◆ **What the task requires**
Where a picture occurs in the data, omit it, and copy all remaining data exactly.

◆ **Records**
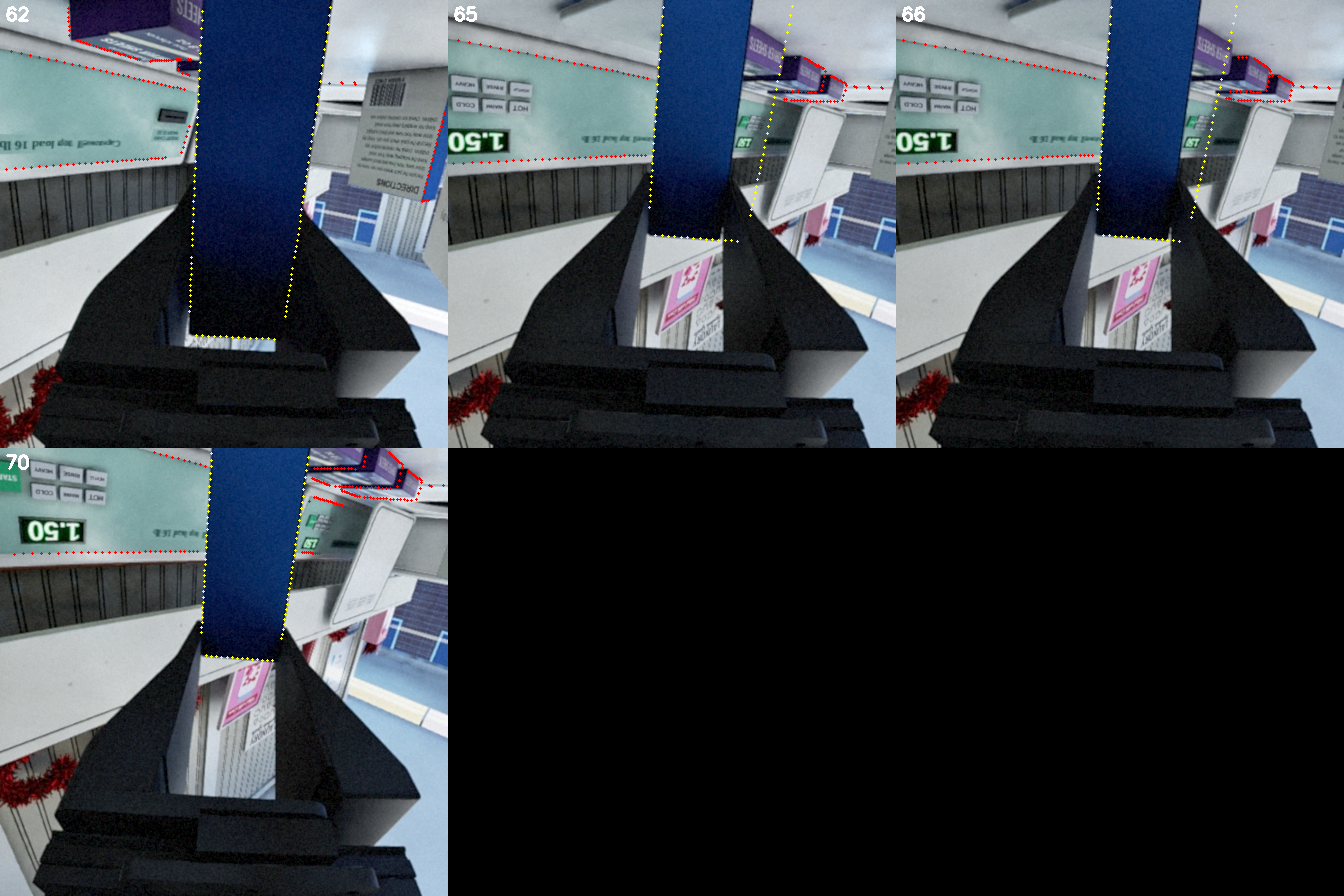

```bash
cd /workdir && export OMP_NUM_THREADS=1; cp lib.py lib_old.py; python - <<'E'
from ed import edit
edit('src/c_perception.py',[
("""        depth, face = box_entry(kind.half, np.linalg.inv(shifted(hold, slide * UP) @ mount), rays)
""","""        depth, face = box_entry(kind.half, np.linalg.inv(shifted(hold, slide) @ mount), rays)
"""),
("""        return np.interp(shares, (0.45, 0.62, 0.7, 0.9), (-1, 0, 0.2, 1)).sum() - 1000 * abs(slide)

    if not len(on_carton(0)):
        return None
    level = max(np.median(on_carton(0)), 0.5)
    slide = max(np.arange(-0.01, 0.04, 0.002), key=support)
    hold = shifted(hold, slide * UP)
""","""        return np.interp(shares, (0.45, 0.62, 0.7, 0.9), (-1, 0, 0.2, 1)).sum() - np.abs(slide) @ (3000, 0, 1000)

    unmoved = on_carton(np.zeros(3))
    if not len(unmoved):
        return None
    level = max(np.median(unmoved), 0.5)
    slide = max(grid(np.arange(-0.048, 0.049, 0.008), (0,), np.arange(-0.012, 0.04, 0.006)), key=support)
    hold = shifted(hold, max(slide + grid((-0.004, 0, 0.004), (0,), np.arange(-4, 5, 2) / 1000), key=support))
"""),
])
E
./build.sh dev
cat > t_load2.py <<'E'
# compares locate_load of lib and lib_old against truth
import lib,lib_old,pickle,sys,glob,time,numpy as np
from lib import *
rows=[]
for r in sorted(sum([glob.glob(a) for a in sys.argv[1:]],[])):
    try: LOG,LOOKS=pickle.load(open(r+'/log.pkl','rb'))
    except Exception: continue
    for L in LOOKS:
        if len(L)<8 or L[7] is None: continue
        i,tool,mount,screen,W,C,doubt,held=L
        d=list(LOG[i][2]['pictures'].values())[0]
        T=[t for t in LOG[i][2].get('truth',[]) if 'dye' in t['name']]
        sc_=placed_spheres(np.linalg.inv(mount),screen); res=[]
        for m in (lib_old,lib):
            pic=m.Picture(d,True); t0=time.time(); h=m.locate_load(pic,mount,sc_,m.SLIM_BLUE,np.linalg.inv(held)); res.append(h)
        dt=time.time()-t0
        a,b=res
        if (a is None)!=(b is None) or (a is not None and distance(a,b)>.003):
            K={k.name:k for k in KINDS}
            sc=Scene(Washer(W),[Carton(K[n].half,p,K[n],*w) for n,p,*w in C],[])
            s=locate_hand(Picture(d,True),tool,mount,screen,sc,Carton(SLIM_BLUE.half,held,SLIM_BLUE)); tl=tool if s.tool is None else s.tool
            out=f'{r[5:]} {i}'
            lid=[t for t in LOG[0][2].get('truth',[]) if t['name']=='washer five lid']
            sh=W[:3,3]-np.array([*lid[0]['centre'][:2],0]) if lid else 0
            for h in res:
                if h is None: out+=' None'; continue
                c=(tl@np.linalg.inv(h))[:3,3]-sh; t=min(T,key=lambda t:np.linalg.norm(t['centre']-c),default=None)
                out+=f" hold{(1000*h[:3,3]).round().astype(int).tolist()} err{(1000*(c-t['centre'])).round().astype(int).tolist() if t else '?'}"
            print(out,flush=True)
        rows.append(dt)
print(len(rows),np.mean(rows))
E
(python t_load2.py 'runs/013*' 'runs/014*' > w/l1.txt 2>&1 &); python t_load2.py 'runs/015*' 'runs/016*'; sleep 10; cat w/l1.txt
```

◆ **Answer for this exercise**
```bash
cd /workdir && export OMP_NUM_THREADS=1; cp lib.py lib_old.py; python - <<'E'
from ed import edit
edit('src/c_perception.py',[
("""        depth, face = box_entry(kind.half, np.linalg.inv(shifted(hold, slide * UP) @ mount), rays)
""","""        depth, face = box_entry(kind.half, np.linalg.inv(shifted(hold, slide) @ mount), rays)
"""),
("""        return np.interp(shares, (0.45, 0.62, 0.7, 0.9), (-1, 0, 0.2, 1)).sum() - 1000 * abs(slide)

    if not len(on_carton(0)):
        return None
    level = max(np.median(on_carton(0)), 0.5)
    slide = max(np.arange(-0.01, 0.04, 0.002), key=support)
    hold = shifted(hold, slide * UP)
""","""        return np.interp(shares, (0.45, 0.62, 0.7, 0.9), (-1, 0, 0.2, 1)).sum() - np.abs(slide) @ (3000, 0, 1000)

    unmoved = on_carton(np.zeros(3))
    if not len(unmoved):
        return None
    level = max(np.median(unmoved), 0.5)
    slide = max(grid(np.arange(-0.048, 0.049, 0.008), (0,), np.arange(-0.012, 0.04, 0.006)), key=support)
    hold = shifted(hold, max(slide + grid((-0.004, 0, 0.004), (0,), np.arange(-4, 5, 2) / 1000), key=support))
"""),
])
E
./build.sh dev
cat > t_load2.py <<'E'
# compares locate_load of lib and lib_old against truth
import lib,lib_old,pickle,sys,glob,time,numpy as np
from lib import *
rows=[]
for r in sorted(sum([glob.glob(a) for a in sys.argv[1:]],[])):
    try: LOG,LOOKS=pickle.load(open(r+'/log.pkl','rb'))
    except Exception: continue
    for L in LOOKS:
        if len(L)<8 or L[7] is None: continue
        i,tool,mount,screen,W,C,doubt,held=L
        d=list(LOG[i][2]['pictures'].values())[0]
        T=[t for t in LOG[i][2].get('truth',[]) if 'dye' in t['name']]
        sc_=placed_spheres(np.linalg.inv(mount),screen); res=[]
        for m in (lib_old,lib):
            pic=m.Picture(d,True); t0=time.time(); h=m.locate_load(pic,mount,sc_,m.SLIM_BLUE,np.linalg.inv(held)); res.append(h)
        dt=time.time()-t0
        a,b=res
        if (a is None)!=(b is None) or (a is not None and distance(a,b)>.003):
            K={k.name:k for k in KINDS}
            sc=Scene(Washer(W),[Carton(K[n].half,p,K[n],*w) for n,p,*w in C],[])
            s=locate_hand(Picture(d,True),tool,mount,screen,sc,Carton(SLIM_BLUE.half,held,SLIM_BLUE)); tl=tool if s.tool is None else s.tool
            out=f'{r[5:]} {i}'
            lid=[t for t in LOG[0][2].get('truth',[]) if t['name']=='washer five lid']
            sh=W[:3,3]-np.array([*lid[0]['centre'][:2],0]) if lid else 0
            for h in res:
                if h is None: out+=' None'; continue
                c=(tl@np.linalg.inv(h))[:3,3]-sh; t=min(T,key=lambda t:np.linalg.norm(t['centre']-c),default=None)
                out+=f" hold{(1000*h[:3,3]).round().astype(int).tolist()} err{(1000*(c-t['centre'])).round().astype(int).tolist() if t else '?'}"
            print(out,flush=True)
        rows.append(dt)
print(len(rows),np.mean(rows))
E
(python t_load2.py 'runs/013*' 'runs/014*' > w/l1.txt 2>&1 &); python t_load2.py 'runs/015*' 'runs/016*'; sleep 10; cat w/l1.txt
```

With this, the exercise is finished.